食料品店にはナガルルリの実など我々の食べ物が並んでいるけれど、それらを他の人類も食べやすいように味付けしたものも売られているようだ。樹や水のそばには精霊たちの姿もあったけれど、精霊の好むランプが設置してあり、そこへ集まっている。きっと無闇に人類へ悪戯をしかけないよう工夫したのだろう。
「近頃は結構観光客も増えてきてねぇ。歩み寄れるように努力はしているんだけど。やっぱり、最大の問題は言葉だよね。私たちにしてみれば日常的に使っている言葉なのに、人類にはとても高慢に聞こえてしまう。それにエルフの文化は、他の人類と違いすぎる。どう共生していくかは、私も未だに悩んでいるよ」
サヴァン兄様はそう言って、私に笑いかけた。
「だからね、君も自分ひとりで思い詰めずに、誰かに相談するといいよ。幸い君のルームメイトは、君と理解を深めようと努力してくれる人なんだろう。大切に、よく話しよく歩み寄るといいよ。そんな出会いは稀なのだからね」
それは私もそう思う。アズマはきっと、特別な人間だ。私が口を開くと、皆私に嫌悪するような表情を見せ、離れていくのに。彼だけは、一度はそうしたそぶりも見せたが理解を示してくれた。そして今も、共にいてくれる。
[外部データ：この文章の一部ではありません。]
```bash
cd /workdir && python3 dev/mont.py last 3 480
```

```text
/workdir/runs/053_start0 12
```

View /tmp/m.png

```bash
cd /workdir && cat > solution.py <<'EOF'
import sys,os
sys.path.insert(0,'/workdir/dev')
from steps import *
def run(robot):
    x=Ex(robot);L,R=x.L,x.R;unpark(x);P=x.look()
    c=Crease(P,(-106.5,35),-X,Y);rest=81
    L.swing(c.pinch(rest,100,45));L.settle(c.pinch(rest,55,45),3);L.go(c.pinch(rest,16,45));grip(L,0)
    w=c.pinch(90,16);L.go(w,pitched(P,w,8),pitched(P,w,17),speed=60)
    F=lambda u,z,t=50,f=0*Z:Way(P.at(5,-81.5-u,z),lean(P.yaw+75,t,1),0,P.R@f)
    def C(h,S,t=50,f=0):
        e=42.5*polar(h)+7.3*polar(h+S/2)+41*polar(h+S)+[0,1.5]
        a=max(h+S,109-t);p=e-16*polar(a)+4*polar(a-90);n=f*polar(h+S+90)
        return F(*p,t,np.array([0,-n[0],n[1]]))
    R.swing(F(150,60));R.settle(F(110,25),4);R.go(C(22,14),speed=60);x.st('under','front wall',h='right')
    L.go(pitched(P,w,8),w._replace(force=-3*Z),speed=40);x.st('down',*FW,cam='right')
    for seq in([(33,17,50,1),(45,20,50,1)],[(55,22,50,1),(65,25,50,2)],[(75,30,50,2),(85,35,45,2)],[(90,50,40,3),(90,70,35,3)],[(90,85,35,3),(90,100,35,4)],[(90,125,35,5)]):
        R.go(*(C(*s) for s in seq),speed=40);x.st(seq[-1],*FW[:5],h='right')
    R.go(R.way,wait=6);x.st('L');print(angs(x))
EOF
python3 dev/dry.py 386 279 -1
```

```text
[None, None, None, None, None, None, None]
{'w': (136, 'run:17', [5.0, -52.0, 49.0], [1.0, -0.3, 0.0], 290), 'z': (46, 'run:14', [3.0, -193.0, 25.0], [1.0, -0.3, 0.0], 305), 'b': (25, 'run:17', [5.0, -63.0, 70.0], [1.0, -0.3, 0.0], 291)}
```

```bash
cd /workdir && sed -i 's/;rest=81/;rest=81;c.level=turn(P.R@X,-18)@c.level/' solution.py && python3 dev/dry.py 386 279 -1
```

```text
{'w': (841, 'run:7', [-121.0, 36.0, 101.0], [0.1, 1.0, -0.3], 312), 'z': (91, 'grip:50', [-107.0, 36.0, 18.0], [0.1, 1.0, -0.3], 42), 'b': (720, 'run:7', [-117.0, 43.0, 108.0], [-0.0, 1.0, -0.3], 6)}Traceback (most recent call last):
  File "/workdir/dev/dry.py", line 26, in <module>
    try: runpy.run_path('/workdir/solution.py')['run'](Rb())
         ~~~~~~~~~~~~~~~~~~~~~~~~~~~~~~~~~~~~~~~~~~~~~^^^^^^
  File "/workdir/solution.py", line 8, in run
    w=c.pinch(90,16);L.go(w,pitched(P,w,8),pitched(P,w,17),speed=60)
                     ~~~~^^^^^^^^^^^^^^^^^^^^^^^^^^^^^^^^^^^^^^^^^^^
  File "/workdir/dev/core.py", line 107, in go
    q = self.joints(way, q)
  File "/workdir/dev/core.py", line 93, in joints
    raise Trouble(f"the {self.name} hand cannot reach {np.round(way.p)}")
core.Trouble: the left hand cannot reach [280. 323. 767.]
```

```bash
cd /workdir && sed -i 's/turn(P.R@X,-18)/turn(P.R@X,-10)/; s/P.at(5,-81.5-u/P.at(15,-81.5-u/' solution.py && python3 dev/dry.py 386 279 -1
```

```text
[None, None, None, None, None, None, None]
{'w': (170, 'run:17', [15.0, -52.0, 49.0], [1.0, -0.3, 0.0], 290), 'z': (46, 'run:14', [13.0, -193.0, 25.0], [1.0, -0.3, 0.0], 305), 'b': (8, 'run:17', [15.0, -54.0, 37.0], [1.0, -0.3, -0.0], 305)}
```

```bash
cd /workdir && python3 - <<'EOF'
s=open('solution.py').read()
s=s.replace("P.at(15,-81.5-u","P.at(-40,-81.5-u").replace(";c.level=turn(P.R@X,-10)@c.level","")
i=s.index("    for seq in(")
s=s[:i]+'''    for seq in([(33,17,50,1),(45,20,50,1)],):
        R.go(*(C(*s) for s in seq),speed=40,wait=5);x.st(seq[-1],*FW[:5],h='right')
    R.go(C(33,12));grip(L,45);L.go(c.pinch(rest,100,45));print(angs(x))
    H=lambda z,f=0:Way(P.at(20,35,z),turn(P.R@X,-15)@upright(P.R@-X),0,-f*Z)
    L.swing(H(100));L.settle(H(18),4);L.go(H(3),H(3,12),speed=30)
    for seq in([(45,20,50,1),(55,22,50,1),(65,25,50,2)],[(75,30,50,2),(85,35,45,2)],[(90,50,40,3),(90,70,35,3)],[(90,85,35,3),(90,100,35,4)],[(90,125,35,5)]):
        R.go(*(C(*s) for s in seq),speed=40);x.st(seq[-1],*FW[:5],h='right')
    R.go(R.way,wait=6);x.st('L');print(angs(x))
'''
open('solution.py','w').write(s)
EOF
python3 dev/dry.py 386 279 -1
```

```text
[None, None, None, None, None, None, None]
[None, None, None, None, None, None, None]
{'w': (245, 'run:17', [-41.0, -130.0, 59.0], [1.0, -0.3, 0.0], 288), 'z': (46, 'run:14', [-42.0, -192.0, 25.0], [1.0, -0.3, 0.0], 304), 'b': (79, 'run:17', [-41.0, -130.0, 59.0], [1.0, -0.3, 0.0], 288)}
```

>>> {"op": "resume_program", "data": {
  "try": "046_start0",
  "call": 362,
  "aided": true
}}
彼とそばにいたい。これからもずっと。あの優しく穏やかな、幼い青年と対等でありたい。そう考えると胸がじんわりと温かくなり、どうにも頬が熱くなる。その感覚がなんであるか、私にはまだわからない。
「私も、彼との関係を大切にしたいと願っています」
素直に頷いてみせれば、サヴァン兄様は私の頭を撫でた。サヴァン兄様とは数百歳も離れているから、兄様にしてみれば私などほんの小さな子どもだろう。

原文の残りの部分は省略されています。